Alain Juppé, qui préside avec Michel Rocard la commission sur le grand emprunt, a donné il y a quelques jours, les perspectives d’action du grand emprunt pour la croissance de l’économie, alors que le Conseil des ministres devait étudier une version rectifiée du budget 2010, qui prend en compte l’impact de cet investissement de 35 milliards d’euros
La forme
Le lundi 14 décembre dernier, pour dévoiler à la fois les grandes lignes et ses arbitrages sur l’emprunt, le président de la République a choisi un exercice qu’il n’affectionne pas particulièrement : la conférence de presse, la deuxième de son quinquennat et ce, dans la très solennelle salle des fêtes de l’Élysée. On s’en doutait un peu, il a suivi les recommandations de la commision présidée par Alain Juppé et Michel Rocart dont il a salué les travaux. Au passage il s’est également adressé aux agences de notation et à la BCE en faisant part de sa volonté de redresser les finances publiques.
Le seul changement par rapport à ce qui était attendu c’est que cet emprunt servira à financer non plus sept, mais cinq prorités dites d’avenir : La recherche, l’enseignement supérieur, le développement durable, le numérique et l’industrie.
Le montant et la répartition
Les cinq priorités citées ci desus seront financées sur la base du rapport de la commission Juppé-Rocard à savoir 35 milliards d’euros. 13 milliards proviendront des sommes versées par les banques ayant remboursé à l’État les aides perçues en 2008 et les 22 milliards d’euros restants seront levés sur les marchés financiers. L’enseignement supérieur (11 milliards), la recherche (8 milliard), industrie et PME (6,5 milliards), le développement durable (5 milliards), l’économie numérique (4, 5 milliards).
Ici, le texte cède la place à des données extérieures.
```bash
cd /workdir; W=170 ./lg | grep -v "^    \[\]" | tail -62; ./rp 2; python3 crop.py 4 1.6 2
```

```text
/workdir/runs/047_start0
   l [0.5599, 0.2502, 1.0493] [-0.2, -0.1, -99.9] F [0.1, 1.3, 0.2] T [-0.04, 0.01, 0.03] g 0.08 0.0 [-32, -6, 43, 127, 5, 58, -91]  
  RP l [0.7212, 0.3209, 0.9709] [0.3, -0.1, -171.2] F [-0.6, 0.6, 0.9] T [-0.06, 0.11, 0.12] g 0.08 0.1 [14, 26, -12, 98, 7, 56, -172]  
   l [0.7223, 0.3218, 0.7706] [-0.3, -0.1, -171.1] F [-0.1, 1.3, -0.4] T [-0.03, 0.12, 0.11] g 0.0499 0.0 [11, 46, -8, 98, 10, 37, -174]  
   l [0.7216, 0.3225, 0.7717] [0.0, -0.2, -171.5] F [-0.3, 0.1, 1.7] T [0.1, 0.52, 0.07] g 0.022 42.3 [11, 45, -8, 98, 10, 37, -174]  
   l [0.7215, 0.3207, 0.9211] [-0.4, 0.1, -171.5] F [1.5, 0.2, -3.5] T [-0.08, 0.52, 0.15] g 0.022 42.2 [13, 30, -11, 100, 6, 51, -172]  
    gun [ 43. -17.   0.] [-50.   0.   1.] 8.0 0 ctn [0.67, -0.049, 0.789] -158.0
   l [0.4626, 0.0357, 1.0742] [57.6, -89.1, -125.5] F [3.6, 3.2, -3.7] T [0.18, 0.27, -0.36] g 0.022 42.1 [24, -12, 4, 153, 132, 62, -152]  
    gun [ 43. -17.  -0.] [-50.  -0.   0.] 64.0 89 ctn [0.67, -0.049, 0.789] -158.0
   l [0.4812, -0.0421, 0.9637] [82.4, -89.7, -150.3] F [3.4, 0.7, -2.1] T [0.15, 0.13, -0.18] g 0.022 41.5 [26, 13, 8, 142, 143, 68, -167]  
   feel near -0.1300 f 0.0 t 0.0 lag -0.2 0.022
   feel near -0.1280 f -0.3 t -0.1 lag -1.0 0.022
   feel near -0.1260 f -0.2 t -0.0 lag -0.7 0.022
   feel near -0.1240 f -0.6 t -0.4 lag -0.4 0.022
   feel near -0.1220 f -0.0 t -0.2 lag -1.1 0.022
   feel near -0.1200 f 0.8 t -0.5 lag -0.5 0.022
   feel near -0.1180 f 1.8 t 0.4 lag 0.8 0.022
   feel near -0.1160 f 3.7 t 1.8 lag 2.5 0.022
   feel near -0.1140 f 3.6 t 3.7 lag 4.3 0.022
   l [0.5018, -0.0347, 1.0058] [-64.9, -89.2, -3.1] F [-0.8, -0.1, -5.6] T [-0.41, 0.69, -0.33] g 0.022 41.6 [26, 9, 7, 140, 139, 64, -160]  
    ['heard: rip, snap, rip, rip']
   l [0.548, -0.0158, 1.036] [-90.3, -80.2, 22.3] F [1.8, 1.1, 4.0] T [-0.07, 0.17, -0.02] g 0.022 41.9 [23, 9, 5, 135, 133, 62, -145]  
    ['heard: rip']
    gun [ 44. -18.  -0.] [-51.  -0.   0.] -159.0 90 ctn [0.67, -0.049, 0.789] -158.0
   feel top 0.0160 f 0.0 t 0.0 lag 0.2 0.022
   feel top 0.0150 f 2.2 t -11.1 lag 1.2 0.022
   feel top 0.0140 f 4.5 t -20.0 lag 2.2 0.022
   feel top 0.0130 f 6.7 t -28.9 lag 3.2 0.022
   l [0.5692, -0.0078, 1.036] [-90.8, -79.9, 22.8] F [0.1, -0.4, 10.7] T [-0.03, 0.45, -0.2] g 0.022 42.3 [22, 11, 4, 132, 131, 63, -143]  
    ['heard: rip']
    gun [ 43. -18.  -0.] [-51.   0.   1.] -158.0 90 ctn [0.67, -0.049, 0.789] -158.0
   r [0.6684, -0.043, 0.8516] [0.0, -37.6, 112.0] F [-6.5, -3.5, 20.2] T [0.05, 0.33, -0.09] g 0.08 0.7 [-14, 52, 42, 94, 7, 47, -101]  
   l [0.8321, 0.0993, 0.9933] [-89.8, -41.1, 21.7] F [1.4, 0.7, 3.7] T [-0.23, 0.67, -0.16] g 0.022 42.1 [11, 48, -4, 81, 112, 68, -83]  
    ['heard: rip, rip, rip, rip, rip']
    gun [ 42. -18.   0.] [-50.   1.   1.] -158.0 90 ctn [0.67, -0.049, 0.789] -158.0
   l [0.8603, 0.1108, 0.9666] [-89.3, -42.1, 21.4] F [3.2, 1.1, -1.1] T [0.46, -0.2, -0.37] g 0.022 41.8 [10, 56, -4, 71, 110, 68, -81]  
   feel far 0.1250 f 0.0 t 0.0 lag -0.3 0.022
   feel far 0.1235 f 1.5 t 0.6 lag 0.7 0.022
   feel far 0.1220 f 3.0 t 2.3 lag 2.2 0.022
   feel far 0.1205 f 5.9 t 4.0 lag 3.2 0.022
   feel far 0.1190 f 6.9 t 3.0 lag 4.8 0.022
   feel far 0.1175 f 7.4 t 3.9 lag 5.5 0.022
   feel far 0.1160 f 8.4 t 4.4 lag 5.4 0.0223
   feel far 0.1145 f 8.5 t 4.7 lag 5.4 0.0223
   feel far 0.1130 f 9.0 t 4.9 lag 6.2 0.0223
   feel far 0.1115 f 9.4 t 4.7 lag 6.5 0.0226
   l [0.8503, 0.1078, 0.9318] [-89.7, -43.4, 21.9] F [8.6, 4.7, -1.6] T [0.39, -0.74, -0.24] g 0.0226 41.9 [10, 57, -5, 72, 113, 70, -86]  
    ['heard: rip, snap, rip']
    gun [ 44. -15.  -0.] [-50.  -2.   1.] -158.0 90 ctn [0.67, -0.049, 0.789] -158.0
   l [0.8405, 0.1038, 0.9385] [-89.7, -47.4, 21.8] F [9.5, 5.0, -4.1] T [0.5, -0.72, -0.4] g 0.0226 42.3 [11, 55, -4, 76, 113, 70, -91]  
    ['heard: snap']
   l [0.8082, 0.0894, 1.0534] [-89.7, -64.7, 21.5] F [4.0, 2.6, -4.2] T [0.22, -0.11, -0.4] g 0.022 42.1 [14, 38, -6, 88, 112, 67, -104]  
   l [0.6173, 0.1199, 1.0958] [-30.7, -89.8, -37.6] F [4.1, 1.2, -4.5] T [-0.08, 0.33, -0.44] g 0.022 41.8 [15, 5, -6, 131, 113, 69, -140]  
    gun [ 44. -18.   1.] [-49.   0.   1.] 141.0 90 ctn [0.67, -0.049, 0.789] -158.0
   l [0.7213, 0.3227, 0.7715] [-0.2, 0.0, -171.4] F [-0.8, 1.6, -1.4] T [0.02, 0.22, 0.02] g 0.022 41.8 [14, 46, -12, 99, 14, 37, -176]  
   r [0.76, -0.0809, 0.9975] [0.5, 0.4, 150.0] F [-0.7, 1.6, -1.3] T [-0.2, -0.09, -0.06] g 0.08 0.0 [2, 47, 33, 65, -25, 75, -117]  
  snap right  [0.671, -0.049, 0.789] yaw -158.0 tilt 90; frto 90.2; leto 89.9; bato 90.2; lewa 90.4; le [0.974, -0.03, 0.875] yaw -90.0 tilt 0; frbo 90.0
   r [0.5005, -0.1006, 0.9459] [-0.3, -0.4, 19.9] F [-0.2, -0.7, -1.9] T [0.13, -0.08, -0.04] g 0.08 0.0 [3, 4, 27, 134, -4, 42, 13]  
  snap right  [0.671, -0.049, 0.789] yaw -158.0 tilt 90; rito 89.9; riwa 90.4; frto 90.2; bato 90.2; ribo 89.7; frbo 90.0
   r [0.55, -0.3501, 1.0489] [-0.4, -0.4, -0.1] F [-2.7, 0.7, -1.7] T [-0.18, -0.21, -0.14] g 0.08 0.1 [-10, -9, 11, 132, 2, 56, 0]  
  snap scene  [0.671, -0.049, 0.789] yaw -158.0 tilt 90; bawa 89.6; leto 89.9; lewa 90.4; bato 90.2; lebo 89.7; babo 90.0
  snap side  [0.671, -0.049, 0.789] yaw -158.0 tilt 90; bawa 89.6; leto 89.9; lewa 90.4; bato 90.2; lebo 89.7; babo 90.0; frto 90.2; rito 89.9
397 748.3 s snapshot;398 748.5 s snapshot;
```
Par ailleurs Nicolas Sarkozy parie que par un effet de levier, l’injection de fonds publics entraînera une mobilisation du privé, ce qui aura pour effet de porter les investissements à 60 milliards.
L’objectif.
Le Président a déclaré « Nous devons investir pour renouer avec la croissance (…). C’est de l’investissement que naît le progrès technique. Depuis 1974, la part des investissements dans la dépense publique est passée de 12,5 % à 7,5 %. Il s’agit d’une faute majeure . »
A ceux qui disent que le pays ne peut pas échapper à l’augmentation des impôts Nicolas Sarkozy a répondu d’une façon très claire : » Le poids des prélèvements obligatoires français par rapport au PIB s’avère un des plus élevés au monde. Il n’est donc pas question , d’augmenter les impôts ou de remettre en cause le bouclier fiscal pour se procurer un supplément de recettes. »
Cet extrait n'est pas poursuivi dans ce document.